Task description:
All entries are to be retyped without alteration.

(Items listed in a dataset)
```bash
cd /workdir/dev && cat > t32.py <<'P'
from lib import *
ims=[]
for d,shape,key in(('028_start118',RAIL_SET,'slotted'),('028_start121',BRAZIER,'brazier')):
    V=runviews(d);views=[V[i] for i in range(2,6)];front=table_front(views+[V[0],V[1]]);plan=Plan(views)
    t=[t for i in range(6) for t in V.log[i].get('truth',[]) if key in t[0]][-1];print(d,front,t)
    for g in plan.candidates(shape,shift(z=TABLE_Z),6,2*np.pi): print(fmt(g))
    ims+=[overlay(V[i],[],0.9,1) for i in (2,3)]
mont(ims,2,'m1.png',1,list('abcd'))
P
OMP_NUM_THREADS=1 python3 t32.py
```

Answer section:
```bash
cd /workdir/dev && cat > t32.py <<'P'
from lib import *
ims=[]
for d,shape,key in(('028_start118',RAIL_SET,'slotted'),('028_start121',BRAZIER,'brazier')):
    V=runviews(d);views=[V[i] for i in range(2,6)];front=table_front(views+[V[0],V[1]]);plan=Plan(views)
    t=[t for i in range(6) for t in V.log[i].get('truth',[]) if key in t[0]][-1];print(d,front,t)
    for g in plan.candidates(shape,shift(z=TABLE_Z),6,2*np.pi): print(fmt(g))
    ims+=[overlay(V[i],[],0.9,1) for i in (2,3)]
mont(ims,2,'m1.png',1,list('abcd'))
P
OMP_NUM_THREADS=1 python3 t32.py
```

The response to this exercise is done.